Während der Echo-Verleihung fällt der Name Freiwild dann kein einziges Mal. Der Vorsitzende des gastgebenden Bundesverbands der Musikindustrie, Dieter Gorny, stellt in seiner stets mit Spannung und Heiterkeit erwarteten Ansprache vor dem Beginn der Fernsehübertragung zwar zur Debatte, ob man nicht auch einmal über die Inhalte von Popmusik debattieren sollte, möchte das aber dann doch lieber vertagen, weil: „Jetzt ist ja erstmal Echo.“ Ansonsten freut sich Gorny darüber, dass die Musikbranche „wieder performt, oder wie man auch sagen könnte: Sie ist on the road to recover.“ Daraufhin schwebt die Moderatorin der Show, die Schlagersängerin Helene Fischer, in einem silbernen Glitzeranzug kopfüber an einem Trapez in die Halle und singt „Let Me Entertain You“.

Denkwürdige Szenen wie diese gibt es viele an diesem Abend; so führt zum Beispiel das britische Duo Hurts seine neue Single „Miracle“ auf und lässt sich dabei von Frauen in Stiefeln und Unterwäsche begleiten, die sich rhythmisch bücken. Ebenfalls in Unterwäsche erscheint die Sängerin Cascada, die Deutschland beim Eurovision Song Contest mit gehirnkrebserzeugendem Stumpfbirnentechno zu vertreten gedenkt. Den „Lebenswerk International Echo“ erhalten Jimmy Page und John Paul Jones von Led Zeppelin; sie fragen sich insbesondere während des Auftritts von Cascada sichtlich, wo sie da eigentlich gerade hineingeraten sind.
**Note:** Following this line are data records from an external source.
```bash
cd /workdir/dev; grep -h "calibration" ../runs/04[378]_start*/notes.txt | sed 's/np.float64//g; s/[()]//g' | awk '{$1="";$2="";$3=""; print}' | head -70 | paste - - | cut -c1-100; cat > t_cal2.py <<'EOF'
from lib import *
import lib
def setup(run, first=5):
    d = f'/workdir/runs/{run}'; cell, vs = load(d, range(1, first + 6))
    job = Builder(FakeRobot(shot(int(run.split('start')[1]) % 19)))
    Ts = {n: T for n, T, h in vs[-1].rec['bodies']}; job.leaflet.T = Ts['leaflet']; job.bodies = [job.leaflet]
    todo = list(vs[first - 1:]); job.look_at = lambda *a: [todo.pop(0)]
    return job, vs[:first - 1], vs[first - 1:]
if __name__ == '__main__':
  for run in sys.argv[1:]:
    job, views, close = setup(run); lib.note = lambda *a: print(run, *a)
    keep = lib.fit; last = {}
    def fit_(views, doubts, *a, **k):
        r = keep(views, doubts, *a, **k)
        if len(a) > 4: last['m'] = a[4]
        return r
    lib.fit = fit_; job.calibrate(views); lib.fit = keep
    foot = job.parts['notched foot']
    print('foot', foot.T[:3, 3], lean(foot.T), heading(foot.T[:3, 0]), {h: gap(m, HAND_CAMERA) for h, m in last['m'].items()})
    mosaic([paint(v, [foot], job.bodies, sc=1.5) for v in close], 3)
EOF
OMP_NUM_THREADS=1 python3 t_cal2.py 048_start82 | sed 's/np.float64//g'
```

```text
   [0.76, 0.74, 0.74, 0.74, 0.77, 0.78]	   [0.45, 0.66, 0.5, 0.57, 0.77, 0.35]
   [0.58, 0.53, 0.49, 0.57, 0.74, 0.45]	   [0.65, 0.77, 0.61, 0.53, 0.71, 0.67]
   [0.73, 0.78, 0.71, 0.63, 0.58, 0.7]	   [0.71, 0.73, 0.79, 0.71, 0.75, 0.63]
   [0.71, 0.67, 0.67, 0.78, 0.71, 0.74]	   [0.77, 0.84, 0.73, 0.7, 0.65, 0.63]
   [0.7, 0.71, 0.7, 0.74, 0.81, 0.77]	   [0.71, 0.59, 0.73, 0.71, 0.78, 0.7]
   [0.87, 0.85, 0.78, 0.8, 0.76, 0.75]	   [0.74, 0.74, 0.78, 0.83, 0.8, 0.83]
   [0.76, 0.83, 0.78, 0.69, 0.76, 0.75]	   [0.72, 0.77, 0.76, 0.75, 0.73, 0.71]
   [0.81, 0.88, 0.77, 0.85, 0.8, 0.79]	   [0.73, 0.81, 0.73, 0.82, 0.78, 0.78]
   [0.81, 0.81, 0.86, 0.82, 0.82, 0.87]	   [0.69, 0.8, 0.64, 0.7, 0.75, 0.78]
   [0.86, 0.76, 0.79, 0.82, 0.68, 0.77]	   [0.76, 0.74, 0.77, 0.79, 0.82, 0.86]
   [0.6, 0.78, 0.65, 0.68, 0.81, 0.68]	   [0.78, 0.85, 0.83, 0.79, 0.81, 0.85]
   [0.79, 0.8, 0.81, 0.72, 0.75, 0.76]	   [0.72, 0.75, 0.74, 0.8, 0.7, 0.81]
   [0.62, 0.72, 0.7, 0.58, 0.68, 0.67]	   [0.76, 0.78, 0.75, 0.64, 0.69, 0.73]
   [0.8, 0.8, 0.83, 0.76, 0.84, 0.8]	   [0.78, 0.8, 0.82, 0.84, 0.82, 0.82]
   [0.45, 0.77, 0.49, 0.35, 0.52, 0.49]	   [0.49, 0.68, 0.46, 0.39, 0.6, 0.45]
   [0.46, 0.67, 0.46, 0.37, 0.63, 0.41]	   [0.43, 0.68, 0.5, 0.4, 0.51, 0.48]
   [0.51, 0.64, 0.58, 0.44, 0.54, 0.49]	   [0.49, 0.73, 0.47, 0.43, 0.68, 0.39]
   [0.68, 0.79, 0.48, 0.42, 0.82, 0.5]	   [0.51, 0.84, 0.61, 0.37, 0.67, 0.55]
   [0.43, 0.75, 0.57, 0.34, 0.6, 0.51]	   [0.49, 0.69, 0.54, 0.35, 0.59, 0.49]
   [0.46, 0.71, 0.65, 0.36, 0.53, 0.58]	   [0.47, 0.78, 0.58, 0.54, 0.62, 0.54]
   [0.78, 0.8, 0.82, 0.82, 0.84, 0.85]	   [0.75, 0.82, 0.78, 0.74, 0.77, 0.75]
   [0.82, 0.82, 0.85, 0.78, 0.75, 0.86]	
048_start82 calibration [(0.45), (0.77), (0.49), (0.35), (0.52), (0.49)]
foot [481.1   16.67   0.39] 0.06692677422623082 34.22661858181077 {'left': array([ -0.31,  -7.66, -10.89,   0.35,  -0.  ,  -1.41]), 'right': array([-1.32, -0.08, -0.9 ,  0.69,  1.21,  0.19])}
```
Der Echo „Rock/Alternative National“ wird dann von der georgischen Sängerin Katie Melua verliehen, die dabei nicht nur die Gruppe Freiwild nicht nennt, sondern auch gleich alle anderen Nominierten unterschlägt: So tritt sie garantiert niemandem auf den Schlips. Der Preis geht an den gefühlvollen Gothic-Schlagersänger Der Graf von der Gruppe Unheilig, der ihn gemeinsam mit seinem Produzenten Henning Verlage entgegennimmt. Wenigstens hier können die Fans von Freiwild sich freuen, denn Henning Verlage hat auch das aktuelle Album ihrer Lieblingsband produziert; ein Umstand, der an diesem Abend aber lieber verschwiegen wird.

Abgemischt wurde das aktuelle Album von Freiwild übrigens von dem Berliner Ton-Ingenieur Sascha „Busy“ Büren: Zu dessen weiteren musikalischen Partnern gehört zum Beispiel Peter Fox, der bei der Echo-Verleihung mit seiner Gruppe Seeed musiziert, oder Lena Meyer-Landrut, die ein Medley mit der Ostrockband Silly und dem Schlagerbarden Peter Plate aufführt. Auch wenn also Freiwild selbst abwesend sind: Ihre musikalische Großfamilie tummelt sich beim Echo munter.

Den Preis für das „Lebenswerk National“ erhält am Ende der kommunistische Protestliedermacher Hannes Wader. Nach einer Laudatio von Reinhard Mey darf er sein Lied „Heute hier, morgen dort“ zur Gitarre singen. Allerdings platzen nach wenigen Strophen mit einem lauten Knall Die Toten Hosen in seinen Auftritt und bratzen und schreien den armen alten Mann nieder; ein tragisches, geradezu herzzerreißendes Bild der Rücksichtslosigkeit und Gemeinheit.